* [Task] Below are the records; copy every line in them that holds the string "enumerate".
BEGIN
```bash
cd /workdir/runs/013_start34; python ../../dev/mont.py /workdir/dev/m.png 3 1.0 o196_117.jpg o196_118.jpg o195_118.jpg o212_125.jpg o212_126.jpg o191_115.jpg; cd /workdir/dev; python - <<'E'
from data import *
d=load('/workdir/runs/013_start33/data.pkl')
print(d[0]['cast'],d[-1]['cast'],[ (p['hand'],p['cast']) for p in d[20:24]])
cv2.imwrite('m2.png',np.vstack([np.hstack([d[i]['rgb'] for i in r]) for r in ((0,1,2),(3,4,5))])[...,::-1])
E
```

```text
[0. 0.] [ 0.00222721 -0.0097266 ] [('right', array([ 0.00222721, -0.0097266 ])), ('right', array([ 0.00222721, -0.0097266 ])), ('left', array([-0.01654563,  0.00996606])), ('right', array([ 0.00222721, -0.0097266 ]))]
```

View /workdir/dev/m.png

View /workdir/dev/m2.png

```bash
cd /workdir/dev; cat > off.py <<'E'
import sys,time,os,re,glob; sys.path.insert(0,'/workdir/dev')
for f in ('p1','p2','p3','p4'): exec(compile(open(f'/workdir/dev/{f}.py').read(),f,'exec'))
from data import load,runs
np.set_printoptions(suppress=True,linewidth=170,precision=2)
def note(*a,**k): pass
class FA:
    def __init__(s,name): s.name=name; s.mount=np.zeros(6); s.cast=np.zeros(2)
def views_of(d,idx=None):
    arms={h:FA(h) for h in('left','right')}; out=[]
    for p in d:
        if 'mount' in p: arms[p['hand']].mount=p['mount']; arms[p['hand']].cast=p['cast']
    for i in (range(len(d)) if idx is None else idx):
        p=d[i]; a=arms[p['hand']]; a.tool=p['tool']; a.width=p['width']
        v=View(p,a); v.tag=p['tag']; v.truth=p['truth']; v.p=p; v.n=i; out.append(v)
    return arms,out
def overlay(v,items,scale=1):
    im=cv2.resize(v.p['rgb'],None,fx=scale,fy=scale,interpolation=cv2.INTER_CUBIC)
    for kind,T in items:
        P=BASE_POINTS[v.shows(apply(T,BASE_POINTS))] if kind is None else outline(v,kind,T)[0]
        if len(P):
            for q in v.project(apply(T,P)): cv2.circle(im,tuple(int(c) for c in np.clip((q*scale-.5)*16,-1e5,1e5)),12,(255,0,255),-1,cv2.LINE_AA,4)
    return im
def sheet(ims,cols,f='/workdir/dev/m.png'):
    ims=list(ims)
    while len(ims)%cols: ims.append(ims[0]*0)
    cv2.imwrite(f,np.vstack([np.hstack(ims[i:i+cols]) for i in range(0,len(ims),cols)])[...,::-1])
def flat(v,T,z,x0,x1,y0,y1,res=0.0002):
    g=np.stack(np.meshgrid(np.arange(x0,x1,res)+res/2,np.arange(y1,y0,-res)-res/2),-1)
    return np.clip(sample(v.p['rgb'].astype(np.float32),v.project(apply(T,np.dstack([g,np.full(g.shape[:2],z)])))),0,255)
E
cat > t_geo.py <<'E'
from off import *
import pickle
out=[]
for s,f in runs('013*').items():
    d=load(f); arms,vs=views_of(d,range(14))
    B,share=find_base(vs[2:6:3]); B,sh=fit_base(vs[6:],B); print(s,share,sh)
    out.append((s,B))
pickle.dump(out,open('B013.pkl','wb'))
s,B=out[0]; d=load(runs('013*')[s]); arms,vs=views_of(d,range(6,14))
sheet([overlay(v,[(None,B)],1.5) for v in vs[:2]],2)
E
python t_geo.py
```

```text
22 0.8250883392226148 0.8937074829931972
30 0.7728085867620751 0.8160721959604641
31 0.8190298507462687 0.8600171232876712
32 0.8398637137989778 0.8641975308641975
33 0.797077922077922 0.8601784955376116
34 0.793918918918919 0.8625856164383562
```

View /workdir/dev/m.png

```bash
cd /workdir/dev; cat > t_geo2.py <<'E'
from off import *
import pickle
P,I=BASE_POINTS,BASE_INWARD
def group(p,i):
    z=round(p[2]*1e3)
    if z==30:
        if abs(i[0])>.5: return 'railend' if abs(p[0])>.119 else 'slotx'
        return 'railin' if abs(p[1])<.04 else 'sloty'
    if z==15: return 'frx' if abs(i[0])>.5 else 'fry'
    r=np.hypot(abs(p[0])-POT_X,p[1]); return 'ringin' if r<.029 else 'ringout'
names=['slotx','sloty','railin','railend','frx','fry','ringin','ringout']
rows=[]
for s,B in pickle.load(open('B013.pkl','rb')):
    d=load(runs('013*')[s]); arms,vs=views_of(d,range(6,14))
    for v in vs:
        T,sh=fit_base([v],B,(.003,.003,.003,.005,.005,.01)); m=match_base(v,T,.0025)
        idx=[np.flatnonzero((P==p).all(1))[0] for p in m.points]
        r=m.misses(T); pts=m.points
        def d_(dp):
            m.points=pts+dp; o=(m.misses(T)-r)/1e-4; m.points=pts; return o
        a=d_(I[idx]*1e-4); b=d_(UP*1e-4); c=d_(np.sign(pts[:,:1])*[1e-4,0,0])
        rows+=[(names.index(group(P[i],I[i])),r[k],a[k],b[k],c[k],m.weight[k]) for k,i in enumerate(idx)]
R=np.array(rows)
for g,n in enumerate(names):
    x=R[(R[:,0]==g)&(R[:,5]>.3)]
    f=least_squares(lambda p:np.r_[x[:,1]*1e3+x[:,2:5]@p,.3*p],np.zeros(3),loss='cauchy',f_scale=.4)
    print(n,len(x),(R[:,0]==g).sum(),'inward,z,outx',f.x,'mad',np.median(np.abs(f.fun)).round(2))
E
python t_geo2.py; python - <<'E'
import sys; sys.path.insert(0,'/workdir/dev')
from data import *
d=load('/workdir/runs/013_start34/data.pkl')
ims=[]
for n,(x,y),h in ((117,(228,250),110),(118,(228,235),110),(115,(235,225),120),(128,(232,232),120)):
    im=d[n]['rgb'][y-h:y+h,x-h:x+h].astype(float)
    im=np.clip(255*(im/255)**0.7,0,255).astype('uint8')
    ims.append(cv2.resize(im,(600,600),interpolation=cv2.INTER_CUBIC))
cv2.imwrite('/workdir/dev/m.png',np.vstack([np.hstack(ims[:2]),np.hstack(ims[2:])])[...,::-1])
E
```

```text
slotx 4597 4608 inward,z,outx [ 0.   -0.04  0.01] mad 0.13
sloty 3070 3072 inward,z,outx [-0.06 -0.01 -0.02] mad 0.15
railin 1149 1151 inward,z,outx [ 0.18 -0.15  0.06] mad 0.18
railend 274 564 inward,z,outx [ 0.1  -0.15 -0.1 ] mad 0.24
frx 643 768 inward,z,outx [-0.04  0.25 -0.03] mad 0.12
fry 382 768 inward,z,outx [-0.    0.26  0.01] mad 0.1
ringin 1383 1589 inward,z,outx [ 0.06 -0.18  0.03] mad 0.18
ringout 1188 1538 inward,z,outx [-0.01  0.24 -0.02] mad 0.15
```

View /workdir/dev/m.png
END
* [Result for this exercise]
        rows+=[(names.index(group(P[i],I[i])),r[k],a[k],b[k],c[k],m.weight[k]) for k,i in enumerate(idx)]
for g,n in enumerate(names):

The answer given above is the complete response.